IAFF 6379 Middle East Studies Capstone

Marc Lynch

Fri 4:00 – 5:00 PM

Second in a two-course sequence with IAFF 6377. A project-oriented course, designed to synthesize the skills and knowledge that students have acquired in their graduate study. Restricted to students in the MA in Middle East studies program. Taught Spring 2023.

Fri 4:00 – 5:00 PM

IAFF 6378 Oil: Industry, Economy, and Society

Robert Weiner

Mon 7:10 – 9:40 PM

This course takes a multidisciplinary approach (primarily political economy and management) to oil and its effects on business, nation-states, and the world economy. The first half of the course adopts a top-down viewpoint, examining the global oil environment. The second half is more bottom-up, using cases to grapple with industry issues. The course is conducted in a mixture of seminar and lecture formats. A group proposal, paper, and presentation, as well as active class participation are expected, and constitute over half the assessment. Taught Spring 2023.

Mon 7:10 – 9:40 PM

IAFF 6378 The Modern Middle East in World History

Jackson Perry

Thu 5:10 – 7:00 PM

What does a global history of the modern Middle East and North Africa look like? What kinds of questions and stories does this scholarly agenda bring into view that compartmentalized national or imperial histories occlude? What is gained, what is potentially lost, and what are the stakes in deemphasizing the common foci on European encroachment and the subsequent rise of nation-states? This graduate seminar draws on recent works that situate the social, economic, cultural, political, and environmental transformations that have swept the region over the past two centuries within broader historical trends. In addition to investigating how these trends shaped local dynamics, we will investigate how local ideas and practices helped to shape the phenomena that we associate with the modern age: global webs of capitalism, formal and informal imperialism, migration, nationalism, and transnational solidarities, among others.

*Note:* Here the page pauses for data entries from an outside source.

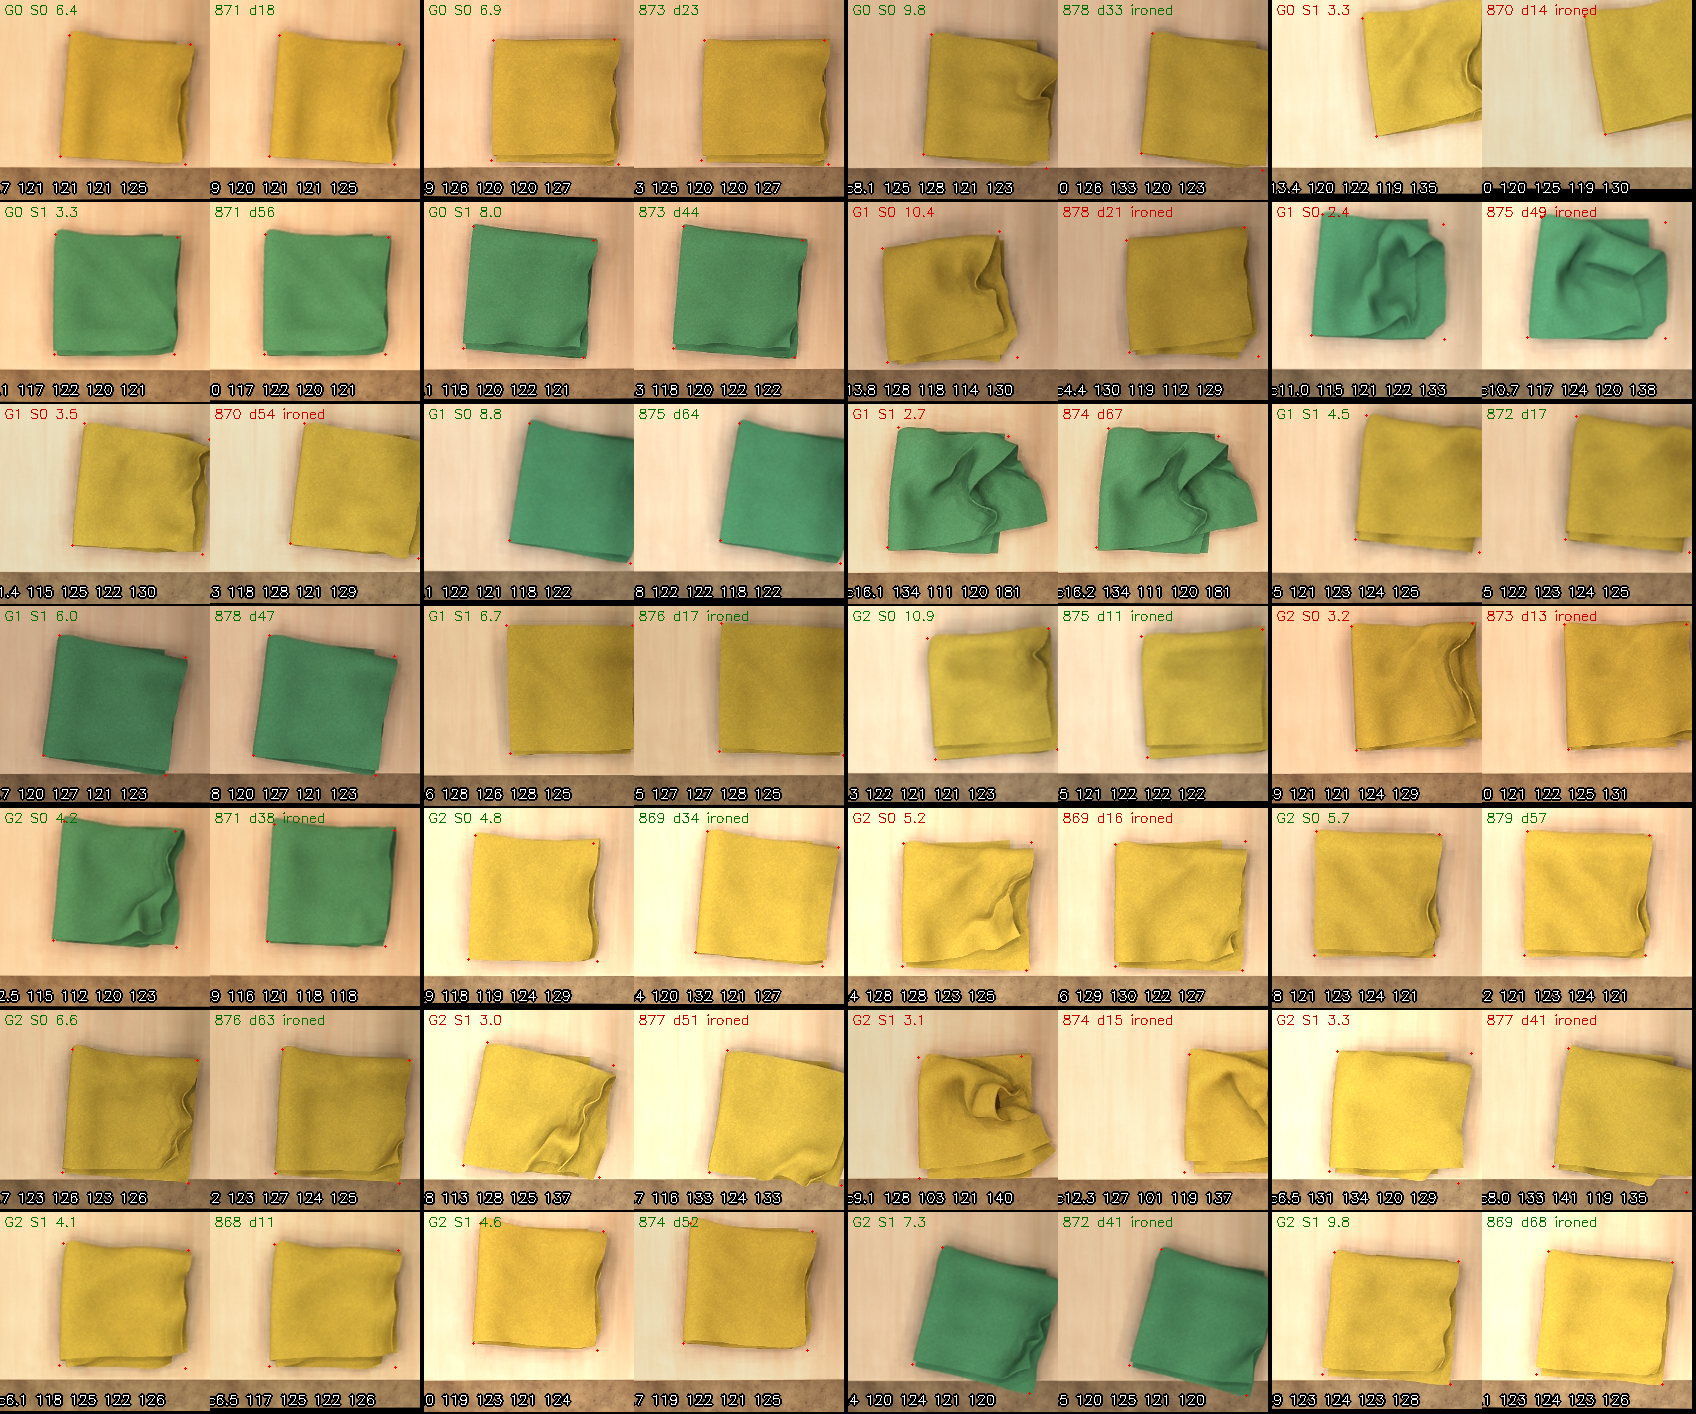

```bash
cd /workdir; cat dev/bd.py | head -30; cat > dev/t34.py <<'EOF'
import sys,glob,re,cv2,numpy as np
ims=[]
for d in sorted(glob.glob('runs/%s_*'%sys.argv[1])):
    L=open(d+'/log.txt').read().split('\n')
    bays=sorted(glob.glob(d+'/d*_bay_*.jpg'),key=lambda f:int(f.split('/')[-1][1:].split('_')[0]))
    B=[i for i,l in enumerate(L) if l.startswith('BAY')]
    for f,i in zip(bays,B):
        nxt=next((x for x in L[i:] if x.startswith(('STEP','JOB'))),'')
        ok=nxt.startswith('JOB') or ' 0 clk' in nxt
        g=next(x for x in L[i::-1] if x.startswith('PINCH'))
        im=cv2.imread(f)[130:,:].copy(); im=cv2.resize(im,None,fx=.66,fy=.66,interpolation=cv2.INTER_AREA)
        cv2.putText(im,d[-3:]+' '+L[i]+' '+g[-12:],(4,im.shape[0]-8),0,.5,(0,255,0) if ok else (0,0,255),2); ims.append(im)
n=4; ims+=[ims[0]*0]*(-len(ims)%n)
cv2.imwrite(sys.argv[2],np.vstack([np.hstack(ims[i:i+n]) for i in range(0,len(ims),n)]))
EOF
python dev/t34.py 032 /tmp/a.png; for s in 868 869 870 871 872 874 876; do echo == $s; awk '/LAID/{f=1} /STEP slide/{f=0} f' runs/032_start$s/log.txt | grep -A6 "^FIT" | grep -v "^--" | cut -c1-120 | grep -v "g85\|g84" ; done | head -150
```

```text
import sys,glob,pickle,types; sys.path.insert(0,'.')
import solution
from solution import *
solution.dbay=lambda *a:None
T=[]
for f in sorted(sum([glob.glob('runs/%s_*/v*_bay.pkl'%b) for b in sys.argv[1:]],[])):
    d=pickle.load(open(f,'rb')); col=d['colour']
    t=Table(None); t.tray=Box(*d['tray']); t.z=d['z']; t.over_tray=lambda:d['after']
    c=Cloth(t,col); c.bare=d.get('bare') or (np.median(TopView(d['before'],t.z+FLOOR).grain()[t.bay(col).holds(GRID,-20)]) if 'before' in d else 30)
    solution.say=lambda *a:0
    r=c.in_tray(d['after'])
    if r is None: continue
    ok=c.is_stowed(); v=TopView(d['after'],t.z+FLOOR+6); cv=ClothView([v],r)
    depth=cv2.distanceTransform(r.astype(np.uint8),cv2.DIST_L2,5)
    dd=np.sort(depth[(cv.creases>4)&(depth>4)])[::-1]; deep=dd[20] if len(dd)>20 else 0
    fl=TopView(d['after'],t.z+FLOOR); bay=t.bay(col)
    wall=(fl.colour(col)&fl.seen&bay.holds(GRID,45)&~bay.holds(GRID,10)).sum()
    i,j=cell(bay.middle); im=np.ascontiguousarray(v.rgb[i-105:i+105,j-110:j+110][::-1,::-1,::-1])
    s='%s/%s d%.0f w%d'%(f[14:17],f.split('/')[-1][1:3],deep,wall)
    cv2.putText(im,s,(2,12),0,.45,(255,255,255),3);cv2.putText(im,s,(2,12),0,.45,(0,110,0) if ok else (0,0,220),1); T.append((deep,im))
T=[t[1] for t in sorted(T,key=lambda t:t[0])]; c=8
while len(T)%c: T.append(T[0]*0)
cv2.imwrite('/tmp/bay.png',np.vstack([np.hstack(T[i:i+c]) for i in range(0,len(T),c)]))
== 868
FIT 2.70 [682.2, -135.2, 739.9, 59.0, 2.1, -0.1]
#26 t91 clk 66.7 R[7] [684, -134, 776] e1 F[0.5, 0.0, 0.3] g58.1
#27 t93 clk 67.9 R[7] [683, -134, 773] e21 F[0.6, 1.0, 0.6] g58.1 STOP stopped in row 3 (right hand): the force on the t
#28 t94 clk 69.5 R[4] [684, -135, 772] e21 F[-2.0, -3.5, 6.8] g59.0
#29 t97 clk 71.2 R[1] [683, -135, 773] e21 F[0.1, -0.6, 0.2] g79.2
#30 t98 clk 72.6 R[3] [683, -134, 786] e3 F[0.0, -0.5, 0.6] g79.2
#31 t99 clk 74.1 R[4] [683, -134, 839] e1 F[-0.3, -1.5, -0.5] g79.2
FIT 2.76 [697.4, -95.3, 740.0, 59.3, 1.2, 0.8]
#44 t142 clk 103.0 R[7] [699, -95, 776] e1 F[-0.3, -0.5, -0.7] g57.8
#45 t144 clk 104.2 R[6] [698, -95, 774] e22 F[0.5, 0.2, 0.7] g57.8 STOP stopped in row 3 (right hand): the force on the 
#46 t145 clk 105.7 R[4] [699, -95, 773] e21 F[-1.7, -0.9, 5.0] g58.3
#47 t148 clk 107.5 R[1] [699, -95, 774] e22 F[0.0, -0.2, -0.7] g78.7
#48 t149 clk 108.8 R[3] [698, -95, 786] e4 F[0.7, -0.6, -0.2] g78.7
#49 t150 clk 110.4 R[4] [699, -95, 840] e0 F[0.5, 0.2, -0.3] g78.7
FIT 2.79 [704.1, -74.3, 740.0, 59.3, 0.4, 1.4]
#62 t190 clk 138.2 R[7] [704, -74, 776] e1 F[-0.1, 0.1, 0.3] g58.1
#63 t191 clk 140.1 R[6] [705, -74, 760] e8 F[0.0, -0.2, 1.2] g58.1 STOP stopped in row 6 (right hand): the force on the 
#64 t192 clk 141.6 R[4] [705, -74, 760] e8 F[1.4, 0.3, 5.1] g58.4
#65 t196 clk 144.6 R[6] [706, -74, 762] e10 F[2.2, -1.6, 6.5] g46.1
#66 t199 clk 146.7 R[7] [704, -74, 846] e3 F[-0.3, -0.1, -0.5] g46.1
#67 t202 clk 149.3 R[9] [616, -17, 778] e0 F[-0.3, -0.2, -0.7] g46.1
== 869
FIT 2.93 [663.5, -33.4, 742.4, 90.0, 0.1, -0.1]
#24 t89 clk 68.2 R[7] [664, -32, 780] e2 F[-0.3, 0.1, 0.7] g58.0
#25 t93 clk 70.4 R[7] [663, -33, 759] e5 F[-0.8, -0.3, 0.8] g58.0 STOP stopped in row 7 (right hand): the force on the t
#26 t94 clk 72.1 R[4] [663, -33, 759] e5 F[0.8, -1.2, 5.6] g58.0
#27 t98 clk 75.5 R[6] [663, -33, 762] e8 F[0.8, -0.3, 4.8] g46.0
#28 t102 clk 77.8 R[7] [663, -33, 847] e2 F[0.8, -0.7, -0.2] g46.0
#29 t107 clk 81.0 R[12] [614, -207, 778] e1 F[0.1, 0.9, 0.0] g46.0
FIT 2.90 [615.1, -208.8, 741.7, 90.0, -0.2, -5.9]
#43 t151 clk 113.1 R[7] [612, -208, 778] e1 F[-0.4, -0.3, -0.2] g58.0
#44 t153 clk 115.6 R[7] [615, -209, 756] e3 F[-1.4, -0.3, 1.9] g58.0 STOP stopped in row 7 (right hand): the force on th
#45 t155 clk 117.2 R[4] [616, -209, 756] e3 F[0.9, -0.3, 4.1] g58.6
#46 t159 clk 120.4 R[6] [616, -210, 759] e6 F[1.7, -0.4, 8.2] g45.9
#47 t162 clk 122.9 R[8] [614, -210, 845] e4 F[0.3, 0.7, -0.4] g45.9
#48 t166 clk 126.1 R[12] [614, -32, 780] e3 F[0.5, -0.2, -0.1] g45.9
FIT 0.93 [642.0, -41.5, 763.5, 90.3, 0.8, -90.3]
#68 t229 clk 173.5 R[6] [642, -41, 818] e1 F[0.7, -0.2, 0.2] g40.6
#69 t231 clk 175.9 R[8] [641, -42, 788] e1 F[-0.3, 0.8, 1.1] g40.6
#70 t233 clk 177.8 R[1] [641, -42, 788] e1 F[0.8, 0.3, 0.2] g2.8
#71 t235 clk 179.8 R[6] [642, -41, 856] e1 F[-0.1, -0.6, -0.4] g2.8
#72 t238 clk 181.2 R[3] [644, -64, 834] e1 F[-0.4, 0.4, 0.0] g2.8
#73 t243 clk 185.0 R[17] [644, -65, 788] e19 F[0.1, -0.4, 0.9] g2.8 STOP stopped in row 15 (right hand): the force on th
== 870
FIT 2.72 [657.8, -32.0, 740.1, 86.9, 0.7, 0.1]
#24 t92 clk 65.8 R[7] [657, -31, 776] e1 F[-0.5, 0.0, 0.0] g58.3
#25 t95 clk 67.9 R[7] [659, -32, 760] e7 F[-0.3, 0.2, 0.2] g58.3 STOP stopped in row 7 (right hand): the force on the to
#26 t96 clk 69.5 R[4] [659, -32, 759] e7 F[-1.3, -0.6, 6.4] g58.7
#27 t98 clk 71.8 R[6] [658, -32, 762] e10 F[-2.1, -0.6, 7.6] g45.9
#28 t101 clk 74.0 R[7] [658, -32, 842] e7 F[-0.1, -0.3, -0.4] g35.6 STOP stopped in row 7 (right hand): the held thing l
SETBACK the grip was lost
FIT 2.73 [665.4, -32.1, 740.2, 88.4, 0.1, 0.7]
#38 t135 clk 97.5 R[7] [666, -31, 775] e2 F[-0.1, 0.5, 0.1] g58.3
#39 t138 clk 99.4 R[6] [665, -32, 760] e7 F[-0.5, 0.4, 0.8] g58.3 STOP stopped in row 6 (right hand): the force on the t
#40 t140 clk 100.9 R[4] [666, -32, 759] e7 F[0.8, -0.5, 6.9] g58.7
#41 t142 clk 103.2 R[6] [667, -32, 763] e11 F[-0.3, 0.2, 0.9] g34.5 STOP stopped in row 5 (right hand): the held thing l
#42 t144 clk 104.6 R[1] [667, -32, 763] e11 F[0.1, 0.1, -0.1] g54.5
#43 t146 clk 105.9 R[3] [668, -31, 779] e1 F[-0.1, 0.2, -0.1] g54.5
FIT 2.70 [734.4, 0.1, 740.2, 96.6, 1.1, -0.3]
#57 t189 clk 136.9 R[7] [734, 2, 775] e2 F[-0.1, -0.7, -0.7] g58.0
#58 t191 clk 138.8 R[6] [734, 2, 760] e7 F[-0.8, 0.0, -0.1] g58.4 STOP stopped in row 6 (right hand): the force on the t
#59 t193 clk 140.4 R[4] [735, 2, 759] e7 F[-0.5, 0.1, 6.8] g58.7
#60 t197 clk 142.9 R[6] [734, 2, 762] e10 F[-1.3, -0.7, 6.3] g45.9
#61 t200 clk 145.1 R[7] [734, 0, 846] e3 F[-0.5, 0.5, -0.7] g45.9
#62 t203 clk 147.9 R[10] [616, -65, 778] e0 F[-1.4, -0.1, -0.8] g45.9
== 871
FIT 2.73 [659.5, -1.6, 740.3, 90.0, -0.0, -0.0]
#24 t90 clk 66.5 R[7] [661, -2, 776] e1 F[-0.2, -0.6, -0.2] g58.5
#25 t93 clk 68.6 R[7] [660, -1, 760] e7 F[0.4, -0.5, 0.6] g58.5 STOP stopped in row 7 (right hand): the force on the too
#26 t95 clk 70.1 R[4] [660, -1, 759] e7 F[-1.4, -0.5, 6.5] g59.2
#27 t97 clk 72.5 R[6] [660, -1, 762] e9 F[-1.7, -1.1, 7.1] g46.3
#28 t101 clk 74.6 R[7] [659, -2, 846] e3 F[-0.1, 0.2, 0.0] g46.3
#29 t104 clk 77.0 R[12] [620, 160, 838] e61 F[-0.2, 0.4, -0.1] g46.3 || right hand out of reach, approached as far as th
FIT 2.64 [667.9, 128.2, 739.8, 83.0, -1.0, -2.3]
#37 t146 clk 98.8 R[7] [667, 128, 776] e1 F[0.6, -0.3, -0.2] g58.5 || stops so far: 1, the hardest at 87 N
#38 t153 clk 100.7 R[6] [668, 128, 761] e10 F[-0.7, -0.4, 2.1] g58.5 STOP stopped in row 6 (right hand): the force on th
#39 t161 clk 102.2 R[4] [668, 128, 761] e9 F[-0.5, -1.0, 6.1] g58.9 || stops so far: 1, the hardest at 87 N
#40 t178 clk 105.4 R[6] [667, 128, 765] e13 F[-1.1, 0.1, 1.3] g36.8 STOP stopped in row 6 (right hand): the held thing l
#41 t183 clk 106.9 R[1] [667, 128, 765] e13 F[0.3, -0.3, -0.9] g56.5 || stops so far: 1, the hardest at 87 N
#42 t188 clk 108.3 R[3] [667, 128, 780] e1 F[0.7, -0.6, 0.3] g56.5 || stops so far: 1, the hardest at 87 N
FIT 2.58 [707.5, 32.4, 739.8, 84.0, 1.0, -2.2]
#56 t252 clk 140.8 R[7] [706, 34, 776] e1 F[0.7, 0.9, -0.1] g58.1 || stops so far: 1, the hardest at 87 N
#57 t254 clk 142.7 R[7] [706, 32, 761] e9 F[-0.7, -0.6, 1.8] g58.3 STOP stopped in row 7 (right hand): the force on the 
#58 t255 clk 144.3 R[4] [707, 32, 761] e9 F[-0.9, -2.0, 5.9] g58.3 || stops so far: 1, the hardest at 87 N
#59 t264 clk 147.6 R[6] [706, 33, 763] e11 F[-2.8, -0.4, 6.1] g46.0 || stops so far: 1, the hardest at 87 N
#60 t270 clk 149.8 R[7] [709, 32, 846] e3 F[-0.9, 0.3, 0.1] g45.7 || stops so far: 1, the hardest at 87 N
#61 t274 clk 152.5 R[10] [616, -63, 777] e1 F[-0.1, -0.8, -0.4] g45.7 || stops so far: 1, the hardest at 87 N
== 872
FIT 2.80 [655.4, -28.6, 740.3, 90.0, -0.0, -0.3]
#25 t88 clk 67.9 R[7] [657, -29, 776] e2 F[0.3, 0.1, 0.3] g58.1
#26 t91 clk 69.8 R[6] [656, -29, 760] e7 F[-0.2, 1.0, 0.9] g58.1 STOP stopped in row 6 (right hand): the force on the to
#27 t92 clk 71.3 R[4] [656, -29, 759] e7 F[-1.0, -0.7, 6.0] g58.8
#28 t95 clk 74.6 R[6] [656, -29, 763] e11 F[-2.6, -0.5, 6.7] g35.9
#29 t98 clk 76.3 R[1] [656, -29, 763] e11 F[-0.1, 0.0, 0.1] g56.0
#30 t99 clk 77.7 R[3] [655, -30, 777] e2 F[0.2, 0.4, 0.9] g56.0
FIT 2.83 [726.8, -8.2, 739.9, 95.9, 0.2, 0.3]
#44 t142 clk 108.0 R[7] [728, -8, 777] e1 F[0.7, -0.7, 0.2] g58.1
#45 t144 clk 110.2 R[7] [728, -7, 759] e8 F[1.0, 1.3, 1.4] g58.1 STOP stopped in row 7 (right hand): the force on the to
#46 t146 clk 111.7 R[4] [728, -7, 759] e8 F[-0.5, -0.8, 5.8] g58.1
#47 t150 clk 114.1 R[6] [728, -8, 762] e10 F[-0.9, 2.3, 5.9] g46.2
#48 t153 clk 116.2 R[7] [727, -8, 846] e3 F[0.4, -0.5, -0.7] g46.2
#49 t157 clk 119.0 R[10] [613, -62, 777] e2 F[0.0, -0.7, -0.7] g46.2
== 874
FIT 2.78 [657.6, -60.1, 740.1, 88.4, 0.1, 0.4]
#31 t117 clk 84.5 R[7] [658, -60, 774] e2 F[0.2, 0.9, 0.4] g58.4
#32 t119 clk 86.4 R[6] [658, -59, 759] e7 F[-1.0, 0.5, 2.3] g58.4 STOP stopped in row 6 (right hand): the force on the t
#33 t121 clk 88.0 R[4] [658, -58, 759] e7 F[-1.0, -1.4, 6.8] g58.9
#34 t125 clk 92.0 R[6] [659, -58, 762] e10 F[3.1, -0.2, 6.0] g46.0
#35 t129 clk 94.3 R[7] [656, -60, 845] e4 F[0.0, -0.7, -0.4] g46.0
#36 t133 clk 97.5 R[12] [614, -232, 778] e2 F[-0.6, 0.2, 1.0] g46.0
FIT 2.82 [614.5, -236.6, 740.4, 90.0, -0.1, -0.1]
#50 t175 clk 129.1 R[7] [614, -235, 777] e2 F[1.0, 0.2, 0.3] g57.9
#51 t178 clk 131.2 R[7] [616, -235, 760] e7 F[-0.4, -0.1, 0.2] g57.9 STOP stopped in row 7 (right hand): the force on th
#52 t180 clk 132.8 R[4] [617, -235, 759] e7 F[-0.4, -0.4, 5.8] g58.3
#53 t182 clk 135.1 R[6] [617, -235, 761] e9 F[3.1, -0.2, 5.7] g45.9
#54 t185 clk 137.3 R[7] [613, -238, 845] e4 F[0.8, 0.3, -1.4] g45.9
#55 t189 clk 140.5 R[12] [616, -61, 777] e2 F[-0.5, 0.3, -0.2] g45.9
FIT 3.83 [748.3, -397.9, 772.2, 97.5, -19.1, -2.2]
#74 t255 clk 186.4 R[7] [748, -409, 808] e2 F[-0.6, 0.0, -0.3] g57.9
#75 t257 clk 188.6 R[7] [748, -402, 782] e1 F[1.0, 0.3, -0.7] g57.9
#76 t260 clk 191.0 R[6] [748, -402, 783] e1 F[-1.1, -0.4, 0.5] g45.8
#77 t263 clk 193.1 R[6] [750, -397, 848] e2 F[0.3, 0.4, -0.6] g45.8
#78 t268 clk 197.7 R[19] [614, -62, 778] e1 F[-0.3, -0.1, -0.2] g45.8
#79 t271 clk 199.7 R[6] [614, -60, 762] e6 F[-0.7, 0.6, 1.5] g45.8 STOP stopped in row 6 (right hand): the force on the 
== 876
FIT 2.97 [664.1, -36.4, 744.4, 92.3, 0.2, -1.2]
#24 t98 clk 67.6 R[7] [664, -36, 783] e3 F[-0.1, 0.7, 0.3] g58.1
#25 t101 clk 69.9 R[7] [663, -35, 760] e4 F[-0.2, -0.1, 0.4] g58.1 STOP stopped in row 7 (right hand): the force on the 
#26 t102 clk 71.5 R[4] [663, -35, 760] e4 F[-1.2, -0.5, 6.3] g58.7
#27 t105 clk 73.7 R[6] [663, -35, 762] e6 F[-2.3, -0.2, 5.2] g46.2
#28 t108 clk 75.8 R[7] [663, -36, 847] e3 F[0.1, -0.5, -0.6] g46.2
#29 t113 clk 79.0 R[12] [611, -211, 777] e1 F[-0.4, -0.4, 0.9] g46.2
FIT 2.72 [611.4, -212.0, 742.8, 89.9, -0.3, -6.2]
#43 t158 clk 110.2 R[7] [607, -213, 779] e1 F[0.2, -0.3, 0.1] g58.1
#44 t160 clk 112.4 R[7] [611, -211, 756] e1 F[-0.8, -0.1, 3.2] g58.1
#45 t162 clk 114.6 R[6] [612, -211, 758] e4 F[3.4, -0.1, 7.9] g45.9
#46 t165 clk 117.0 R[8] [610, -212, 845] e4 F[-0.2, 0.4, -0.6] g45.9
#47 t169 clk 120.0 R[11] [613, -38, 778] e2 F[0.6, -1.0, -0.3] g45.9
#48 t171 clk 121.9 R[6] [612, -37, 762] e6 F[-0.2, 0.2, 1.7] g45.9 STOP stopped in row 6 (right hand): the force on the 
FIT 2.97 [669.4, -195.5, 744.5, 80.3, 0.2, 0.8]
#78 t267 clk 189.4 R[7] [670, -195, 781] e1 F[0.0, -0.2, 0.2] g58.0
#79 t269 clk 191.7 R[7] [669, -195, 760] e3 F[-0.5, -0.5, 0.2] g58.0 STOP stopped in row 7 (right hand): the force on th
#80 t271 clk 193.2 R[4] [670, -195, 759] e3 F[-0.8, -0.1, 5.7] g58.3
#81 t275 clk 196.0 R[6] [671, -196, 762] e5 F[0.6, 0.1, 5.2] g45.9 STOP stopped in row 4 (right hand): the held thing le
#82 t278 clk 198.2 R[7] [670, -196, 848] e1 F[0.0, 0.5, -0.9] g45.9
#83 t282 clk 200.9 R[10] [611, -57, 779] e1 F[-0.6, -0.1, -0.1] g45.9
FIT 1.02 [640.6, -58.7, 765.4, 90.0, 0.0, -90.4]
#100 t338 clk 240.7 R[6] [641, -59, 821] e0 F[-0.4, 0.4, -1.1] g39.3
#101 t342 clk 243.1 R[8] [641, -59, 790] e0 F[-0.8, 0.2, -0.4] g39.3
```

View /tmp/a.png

Our focus on the linkages of the region and its people with ideas, commodities, and communities from “outside” will also encourage us to think more critically and expansively about the geopolitical and cultural boundaries of the “Middle East” as a unit. That is, beyond our predictable examination of the encounter with “the West,” we will trace critical but neglected encounters in other directions. Throughout the course, we will evaluate the common methods and discourses entailed by global histories of the modern Middle East and North Africa. Taught Fall 2022.

Thu 5:10 – 7:00 PM

IAFF 6378.17 China in the Middle East

Robert Mogielnicki

Thu 5:10 – 7:00 PM

Special Topics in the Middle East. Taught Fall 2022.